Jean-Luc Godard did to cinema what rock and roll did to music – he broke the instruments

by time news

Jean-Luc Godard, who passed away today (Tuesday) at the age of 91, was one of the filmmakers the world most misunderstood, at least in recent decades, when his name became more famous than his films.

He was thought to make remote and esoteric films, but in fact his first films were huge international hits. He was thought to be a radical creator, whose films actually influenced the entire cinema and redefined what mainstream is. He was thought to be serious, but in fact quite a few of his films presented him as a creator with a wonderful and anarchic sense of humor. He was called a “French New Wave” man, but in fact he was Swiss.

For almost 50 years now, Godard the man has done everything to thwart Godard the director, when he chose to cut himself off from the world, turn his back on the film industry and choose radical political positions. Even his friends didn’t stay around, as Anies Verda proved in the scene that ends her film “People and Names”, when she arrives at Godard’s house, sees that he is home, but he does not open the door for her. It is hoped that now, with his death, the cinematographers and movie channels will pay tribute to his memory and it will finally be possible to remember the great moments of the director who changed the face of cinema. And he was one of my favorite directors of all time.

“Until the Breath Brides”, his debut film from 1959, was a huge hit all over the world, including Israel. Godard did to cinema what rock and roll did to music four years earlier: he broke all the instruments, smashed the rules, and showed that a film could be made with zero money and maximum groove. Godard came to the cinema with an admiration for the low-budget American films, made on the fringes of Hollywood, and with a loathing for the bourgeois French cinema that was presented around him. He created a film that admires America and mocks France and along the way breaks everything that the film teachers taught about editing, shooting and acting.

From that moment, a generation of viewers and creators realized that it was impossible to make movies like before. All Hollywood cinema of the sixties and seventies is a direct influence of Godard: Coppola, Scorsese, Arthur Penn, Warren Beatty, Robert Altman, Dennis Hopper. Godard created his films inspired by Brecht, by making films that are self-aware, alienated and break the fourth wall and address the audience directly, and everyone who came after him has already made their films inspired by Godard: from Hal Hartley to Nadav Lapid, from Tarantino to Steven Soderbergh, from Peter Greenaway to Laos Carax , from Wang Kar Wei to Amos Gitai – Godard’s influence remains present in the culture of popular and high-quality cinema to this day, thanks to his fans and followers.

Godard, who taught the world to simply take an old camera and go shoot in the street even without lighting or sound, was actually a great esthetician. His collaborations with the great photographer Raoul Coutard created some of the most beautiful and quoted shots and frames in the history of cinema – starring Jean-Paul Belmondo, Jean Seberg, Brigitte Bardot or Anna Karina.

Godard, who was in fact the first postmodern director, showed that great films depend on great films made before them. His films carry a feeling of great admiration alongside the act of smashing idols. He treated the classics with humor and disrespect and seriousness, and tried to change the world’s consciousness through cinema – the status of women, gentrification, exploitation and commercialization – from film to film, his works became more and more loaded with political messages, which would finally explode in the student protest of May 1968, in which Godard was one of the participants (he exploded the Cannes Film Festival of that year).

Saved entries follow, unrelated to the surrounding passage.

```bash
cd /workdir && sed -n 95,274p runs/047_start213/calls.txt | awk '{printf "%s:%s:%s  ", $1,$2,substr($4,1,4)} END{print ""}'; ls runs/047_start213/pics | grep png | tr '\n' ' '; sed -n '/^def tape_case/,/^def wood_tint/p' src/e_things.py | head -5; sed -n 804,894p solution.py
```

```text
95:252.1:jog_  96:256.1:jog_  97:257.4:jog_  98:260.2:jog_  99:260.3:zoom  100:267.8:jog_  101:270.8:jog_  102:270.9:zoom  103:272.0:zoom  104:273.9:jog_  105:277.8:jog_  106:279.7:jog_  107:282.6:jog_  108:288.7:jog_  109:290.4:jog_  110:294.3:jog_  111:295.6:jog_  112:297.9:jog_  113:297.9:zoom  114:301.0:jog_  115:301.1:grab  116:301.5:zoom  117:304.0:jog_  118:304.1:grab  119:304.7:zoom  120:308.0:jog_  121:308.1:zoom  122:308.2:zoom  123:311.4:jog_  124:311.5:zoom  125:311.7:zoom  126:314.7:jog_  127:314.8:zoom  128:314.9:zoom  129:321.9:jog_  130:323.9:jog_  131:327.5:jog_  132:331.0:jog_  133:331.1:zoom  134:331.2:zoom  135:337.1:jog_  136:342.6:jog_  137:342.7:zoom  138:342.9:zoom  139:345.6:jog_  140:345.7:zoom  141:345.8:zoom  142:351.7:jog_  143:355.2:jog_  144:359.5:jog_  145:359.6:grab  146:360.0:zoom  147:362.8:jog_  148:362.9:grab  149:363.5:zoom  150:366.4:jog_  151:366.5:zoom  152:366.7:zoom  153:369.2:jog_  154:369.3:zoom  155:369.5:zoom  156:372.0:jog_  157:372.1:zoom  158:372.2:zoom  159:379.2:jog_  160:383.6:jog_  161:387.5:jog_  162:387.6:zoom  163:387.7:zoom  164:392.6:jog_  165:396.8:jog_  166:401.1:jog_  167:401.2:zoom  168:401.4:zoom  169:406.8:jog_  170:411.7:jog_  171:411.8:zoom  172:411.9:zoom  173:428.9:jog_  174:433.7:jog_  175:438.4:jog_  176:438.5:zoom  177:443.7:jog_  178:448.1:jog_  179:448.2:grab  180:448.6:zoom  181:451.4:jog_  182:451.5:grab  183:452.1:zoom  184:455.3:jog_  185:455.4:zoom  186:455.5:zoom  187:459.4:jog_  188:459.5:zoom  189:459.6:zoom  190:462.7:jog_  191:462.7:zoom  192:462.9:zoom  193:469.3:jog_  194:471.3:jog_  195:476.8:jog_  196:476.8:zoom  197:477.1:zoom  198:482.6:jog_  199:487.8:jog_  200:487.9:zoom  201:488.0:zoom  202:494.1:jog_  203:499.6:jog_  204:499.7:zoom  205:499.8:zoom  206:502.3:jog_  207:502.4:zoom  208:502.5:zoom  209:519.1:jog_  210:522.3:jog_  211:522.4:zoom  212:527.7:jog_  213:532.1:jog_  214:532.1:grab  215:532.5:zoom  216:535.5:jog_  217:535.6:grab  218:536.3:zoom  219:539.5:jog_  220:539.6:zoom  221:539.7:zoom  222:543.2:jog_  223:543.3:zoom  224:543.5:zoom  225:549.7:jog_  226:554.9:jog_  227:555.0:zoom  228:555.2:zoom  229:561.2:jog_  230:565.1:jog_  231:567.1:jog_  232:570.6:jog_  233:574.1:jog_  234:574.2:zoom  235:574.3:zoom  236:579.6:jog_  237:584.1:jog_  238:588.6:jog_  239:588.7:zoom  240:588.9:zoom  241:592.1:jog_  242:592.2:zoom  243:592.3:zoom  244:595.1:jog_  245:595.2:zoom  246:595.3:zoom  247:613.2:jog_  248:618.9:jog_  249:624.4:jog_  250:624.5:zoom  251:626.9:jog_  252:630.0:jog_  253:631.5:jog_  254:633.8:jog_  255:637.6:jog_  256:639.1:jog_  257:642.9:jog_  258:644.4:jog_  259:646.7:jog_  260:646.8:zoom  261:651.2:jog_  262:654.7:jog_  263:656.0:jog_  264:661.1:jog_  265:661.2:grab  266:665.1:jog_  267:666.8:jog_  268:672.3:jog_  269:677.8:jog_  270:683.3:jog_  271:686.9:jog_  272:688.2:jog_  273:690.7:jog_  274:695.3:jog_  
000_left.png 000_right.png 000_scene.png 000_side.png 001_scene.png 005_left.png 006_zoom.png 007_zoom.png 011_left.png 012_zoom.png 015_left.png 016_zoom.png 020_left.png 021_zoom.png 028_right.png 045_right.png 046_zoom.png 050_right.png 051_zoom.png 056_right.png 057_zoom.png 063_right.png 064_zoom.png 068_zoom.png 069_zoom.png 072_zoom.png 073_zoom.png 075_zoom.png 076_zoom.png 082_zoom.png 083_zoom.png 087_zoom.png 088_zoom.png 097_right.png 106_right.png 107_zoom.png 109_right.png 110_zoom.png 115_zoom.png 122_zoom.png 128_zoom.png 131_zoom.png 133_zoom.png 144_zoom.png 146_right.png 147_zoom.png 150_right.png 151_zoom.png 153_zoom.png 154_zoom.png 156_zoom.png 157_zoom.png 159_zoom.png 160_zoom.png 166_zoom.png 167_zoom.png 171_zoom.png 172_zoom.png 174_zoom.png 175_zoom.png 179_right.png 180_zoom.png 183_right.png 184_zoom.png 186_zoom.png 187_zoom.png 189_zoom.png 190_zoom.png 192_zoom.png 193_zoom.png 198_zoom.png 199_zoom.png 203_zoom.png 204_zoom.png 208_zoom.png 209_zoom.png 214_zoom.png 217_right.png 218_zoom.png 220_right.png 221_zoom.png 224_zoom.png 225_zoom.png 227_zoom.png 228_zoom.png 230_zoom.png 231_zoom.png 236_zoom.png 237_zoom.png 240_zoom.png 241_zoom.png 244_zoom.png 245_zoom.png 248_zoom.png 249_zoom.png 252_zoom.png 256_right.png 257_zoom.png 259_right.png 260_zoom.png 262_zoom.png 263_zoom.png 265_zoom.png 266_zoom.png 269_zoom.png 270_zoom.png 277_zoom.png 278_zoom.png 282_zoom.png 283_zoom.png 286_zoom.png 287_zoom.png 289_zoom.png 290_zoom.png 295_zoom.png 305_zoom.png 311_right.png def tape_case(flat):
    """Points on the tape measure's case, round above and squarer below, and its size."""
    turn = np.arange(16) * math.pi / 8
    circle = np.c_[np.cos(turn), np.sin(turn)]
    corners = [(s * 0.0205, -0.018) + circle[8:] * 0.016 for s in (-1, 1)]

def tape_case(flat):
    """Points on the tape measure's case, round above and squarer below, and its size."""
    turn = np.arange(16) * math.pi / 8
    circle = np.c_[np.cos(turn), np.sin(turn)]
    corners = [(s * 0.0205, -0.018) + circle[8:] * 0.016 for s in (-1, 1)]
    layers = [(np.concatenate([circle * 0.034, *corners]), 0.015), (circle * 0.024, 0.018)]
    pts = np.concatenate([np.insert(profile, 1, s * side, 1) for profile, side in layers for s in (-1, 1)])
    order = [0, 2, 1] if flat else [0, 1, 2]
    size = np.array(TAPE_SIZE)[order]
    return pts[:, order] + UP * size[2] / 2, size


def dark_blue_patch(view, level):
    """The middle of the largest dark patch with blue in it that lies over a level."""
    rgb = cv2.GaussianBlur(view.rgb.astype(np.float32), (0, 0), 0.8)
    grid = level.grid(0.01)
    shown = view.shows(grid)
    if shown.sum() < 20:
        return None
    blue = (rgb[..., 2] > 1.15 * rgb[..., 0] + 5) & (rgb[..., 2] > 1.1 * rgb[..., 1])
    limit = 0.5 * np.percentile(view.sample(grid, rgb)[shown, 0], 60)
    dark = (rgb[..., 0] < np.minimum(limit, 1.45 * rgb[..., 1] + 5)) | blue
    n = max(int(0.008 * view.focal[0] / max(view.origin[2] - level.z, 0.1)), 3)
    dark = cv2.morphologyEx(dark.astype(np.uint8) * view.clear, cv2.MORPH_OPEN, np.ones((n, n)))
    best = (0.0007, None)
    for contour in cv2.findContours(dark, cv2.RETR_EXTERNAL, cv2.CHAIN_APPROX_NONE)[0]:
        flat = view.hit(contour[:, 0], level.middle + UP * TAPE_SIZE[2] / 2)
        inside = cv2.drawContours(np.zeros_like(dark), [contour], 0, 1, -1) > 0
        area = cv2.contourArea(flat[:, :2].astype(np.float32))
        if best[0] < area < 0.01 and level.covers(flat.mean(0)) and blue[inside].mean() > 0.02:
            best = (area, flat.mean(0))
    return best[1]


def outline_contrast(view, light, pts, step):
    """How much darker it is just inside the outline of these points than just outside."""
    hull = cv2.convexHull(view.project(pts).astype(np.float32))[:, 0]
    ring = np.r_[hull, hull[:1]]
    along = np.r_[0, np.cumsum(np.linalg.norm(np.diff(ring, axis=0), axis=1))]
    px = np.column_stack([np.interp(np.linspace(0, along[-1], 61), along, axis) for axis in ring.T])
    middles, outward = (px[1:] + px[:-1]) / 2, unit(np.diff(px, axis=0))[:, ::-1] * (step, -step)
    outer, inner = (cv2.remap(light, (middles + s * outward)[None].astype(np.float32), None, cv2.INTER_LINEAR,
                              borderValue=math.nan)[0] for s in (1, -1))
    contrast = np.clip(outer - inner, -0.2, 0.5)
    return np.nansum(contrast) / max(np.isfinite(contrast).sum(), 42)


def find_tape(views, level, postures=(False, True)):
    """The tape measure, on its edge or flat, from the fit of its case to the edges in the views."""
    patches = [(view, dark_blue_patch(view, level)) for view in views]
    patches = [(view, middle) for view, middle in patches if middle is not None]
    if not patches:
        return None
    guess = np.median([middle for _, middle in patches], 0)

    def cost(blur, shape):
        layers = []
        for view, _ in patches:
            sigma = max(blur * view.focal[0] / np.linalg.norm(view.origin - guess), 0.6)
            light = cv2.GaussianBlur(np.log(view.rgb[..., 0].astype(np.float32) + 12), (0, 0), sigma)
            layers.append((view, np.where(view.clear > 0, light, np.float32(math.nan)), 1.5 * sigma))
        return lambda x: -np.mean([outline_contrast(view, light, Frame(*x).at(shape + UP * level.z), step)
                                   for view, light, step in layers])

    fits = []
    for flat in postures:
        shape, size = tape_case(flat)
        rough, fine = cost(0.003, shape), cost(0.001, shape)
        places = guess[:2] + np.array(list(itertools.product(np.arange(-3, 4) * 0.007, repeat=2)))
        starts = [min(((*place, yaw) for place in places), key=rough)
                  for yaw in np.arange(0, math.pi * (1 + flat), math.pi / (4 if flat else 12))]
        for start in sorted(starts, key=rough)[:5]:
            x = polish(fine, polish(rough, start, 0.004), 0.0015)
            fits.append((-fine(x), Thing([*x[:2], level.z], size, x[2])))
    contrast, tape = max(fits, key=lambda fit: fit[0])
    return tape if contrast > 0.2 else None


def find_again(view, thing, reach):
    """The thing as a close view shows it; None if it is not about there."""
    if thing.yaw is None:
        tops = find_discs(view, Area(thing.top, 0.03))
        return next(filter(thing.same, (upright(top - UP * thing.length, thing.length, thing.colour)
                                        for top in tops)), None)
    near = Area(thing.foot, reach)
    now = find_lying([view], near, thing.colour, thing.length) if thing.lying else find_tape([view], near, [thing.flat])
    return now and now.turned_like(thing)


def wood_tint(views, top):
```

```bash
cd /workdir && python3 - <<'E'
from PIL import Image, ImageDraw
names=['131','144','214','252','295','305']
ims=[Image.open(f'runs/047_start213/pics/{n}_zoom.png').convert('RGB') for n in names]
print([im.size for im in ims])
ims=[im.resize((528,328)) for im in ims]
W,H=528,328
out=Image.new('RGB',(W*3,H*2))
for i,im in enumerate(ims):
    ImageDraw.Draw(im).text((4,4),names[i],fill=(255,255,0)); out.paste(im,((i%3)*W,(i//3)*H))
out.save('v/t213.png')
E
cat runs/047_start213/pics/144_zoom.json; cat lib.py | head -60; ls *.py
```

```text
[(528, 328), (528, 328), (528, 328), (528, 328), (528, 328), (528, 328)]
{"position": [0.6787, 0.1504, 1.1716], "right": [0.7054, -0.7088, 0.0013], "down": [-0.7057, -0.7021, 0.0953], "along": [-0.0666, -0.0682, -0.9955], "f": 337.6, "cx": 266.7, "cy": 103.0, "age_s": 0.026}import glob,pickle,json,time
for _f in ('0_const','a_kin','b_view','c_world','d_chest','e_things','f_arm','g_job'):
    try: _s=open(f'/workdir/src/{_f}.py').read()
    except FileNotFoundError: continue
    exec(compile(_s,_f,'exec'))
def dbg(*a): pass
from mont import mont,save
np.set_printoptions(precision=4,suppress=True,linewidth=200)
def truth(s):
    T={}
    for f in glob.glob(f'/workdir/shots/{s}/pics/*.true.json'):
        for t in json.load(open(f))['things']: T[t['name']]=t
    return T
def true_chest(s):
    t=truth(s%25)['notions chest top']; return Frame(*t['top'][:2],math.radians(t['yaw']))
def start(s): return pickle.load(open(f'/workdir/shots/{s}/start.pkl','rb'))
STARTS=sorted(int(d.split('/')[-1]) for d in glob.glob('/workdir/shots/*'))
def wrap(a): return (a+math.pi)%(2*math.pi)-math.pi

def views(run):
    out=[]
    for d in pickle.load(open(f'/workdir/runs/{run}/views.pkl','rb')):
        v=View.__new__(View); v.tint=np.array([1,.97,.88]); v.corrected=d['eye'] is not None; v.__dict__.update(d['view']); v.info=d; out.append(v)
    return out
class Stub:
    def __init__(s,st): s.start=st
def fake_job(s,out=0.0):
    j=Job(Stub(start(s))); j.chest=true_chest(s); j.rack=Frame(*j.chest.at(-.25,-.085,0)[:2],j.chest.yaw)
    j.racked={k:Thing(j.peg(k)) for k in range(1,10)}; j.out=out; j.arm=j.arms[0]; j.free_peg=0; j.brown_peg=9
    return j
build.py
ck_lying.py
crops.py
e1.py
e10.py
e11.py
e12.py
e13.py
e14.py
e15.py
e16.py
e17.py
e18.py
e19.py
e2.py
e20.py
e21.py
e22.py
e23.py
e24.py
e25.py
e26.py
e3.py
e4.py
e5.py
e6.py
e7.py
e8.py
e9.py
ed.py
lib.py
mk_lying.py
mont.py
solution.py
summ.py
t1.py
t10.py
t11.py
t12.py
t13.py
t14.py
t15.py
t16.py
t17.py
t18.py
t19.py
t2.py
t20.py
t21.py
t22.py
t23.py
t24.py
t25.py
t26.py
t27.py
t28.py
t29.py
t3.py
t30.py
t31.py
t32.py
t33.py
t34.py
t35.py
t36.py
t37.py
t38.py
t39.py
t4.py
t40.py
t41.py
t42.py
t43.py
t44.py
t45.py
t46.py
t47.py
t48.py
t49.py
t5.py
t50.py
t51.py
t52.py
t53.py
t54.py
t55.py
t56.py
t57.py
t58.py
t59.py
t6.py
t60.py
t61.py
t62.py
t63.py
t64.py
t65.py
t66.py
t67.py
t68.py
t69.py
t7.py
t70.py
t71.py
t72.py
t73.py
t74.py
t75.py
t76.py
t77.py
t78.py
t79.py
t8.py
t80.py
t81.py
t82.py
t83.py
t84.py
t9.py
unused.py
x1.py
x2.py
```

After 1968, Godard took his cinematic extremism and applied it to his life, when he underwent political radicalization and began to support extreme groups – from the Maoist Party, through the Vietcong to the PLO – that worked against bourgeoisie, capitalism and colonialism. America, whose films he so admired, became his great political enemy His films became stilted, lacking a sense of humor, and he turned his back on his closest friends from the days of the magazine “The Cinema Notebooks”. From the 1980s he tried to make comebacks every few years, while closing himself off from the audience and the media (he even directed a film produced by Menachem Golan). His last films were intellectual and complicated, and sometimes looked more like film essays than actual motion pictures, and yet they were always fascinating, challenging, infuriating, and crackingly clever. Occasionally he came back with successful feature films, which didn’t get enough recognition in real time, mostly because Godard didn’t cooperate With no one, not the industry, not the festivals, not the media, and it seems he prefers to boycott the whole world.

But he had one superpower: longevity. All his friends from the New Wave days died one after the other – Truffaut, Chevrolet, Rivet, Rene, Varda. Godard was the last man left. Spawn, in his home in Switzerland, does not open the door to anyone, waiting to fulfill in his life the dream that director Jean-Pierre Melville says in “To the Bride of Breath”: “My ambition is to become immortal, and then die.”